Environmental Management and Sustainable Development

This paper presents the application of a data-driven model, Adaptive Neuro-Fuzzy Inference System (ANFIS) in forecasting flood flow in a river system. ANFIS uses neural network algorithms and fuzzy reasoning to map an input space to an output space. In the present study, ANFIS models are used to forecast common downstream flow rates and flow depths in a river system having multiple inflows. Three different ANFIS model forms: (i) depth-depth (H-H) model, (ii) depth-discharge (H-Q) model and (iii) discharge-discharge (Q-Q) models are considered in this study. The models are used for forecasting one-hour ahead common downstream flow rates and flow depths in a river system based on past upstream flows. The flow and flow depths data are divided arbitrarily into different categories (2, 3, 4, 6) and different number of membership functions (Triangular, Gaussian, Trapezoidal and Bell) selecting two categories with Gaussian input and constant output membership functions based on trial and error. Performances of the ANFIS model with selected categories and membership functions are tested and verified by applying a time-series model, Autoregressive Integrated Moving Average (ARIMA) to the same river system.
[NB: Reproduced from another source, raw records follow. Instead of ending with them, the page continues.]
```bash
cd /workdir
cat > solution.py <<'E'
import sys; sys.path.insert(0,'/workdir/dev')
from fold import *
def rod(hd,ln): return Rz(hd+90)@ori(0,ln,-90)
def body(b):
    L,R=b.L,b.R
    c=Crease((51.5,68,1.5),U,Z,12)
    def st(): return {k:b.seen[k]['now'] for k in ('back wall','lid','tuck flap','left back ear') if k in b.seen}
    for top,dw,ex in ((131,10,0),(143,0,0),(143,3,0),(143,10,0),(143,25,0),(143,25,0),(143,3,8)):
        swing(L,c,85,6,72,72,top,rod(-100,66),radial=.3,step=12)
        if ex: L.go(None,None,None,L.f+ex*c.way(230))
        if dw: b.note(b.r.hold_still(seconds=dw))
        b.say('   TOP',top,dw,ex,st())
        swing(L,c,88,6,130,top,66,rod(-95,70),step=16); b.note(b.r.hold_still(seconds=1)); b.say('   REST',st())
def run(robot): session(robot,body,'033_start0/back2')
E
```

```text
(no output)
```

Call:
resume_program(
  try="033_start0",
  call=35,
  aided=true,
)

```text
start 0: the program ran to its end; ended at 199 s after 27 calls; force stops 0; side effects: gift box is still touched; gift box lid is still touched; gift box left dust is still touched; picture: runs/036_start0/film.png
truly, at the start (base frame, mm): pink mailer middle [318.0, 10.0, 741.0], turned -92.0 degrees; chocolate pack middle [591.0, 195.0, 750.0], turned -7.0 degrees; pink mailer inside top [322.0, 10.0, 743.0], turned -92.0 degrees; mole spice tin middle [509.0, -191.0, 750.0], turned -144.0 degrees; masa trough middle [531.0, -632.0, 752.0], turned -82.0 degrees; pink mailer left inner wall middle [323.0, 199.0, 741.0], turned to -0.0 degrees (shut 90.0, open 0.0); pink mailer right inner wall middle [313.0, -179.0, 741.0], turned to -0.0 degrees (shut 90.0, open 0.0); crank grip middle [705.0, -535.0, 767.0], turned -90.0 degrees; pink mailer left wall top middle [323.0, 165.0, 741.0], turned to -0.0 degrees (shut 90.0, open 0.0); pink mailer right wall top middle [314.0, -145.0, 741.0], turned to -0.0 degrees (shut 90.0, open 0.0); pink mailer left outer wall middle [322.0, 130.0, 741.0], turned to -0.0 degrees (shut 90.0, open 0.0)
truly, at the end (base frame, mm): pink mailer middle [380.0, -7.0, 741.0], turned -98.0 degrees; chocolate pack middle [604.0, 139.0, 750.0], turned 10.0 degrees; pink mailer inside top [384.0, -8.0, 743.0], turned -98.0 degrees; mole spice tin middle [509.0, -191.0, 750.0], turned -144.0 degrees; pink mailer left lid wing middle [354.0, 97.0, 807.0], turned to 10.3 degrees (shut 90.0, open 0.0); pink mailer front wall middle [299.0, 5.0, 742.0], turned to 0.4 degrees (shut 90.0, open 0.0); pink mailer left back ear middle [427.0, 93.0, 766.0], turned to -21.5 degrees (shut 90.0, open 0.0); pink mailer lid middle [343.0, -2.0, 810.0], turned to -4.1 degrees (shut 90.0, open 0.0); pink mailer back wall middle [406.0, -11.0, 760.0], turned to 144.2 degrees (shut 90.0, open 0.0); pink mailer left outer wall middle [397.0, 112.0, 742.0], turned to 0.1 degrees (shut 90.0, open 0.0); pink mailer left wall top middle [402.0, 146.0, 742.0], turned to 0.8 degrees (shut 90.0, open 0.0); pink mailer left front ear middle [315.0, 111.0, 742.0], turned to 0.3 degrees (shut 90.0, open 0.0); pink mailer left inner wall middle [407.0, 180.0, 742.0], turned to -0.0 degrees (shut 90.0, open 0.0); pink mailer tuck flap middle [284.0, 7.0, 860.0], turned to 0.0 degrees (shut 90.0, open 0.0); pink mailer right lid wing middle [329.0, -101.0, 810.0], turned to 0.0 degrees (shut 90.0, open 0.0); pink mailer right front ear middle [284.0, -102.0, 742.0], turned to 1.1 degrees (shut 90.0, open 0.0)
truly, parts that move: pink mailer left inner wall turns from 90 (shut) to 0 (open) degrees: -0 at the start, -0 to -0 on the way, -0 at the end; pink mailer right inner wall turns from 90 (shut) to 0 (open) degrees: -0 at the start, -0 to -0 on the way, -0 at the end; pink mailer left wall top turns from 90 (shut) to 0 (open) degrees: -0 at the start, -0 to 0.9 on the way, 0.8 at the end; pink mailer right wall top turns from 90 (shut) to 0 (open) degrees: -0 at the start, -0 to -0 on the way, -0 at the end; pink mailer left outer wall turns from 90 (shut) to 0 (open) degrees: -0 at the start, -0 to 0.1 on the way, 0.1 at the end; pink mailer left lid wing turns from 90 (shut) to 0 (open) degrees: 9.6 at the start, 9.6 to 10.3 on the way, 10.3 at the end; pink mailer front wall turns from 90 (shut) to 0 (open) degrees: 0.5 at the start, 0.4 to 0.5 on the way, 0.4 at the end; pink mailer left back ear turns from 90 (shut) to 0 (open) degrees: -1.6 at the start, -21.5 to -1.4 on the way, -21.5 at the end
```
ARIMA has been successfully used in time-series forecasting leading to satisfactory performances. A further validation of the ANFIS model has been done by applying it to another river basin, Tar River Basin in USA. The results evaluated on the basis of standard statistical criteria showed improved performances by the ANFIS depth-depth forecasting models. The results also indicate that performances of the ANFIS models with multiple inflows are more satisfactory and closely follow performances of the ARIMA models. The study demonstrates applications of the multiple inflows ANFIS models in forecasting downstream flood flow and flow depth in a river system.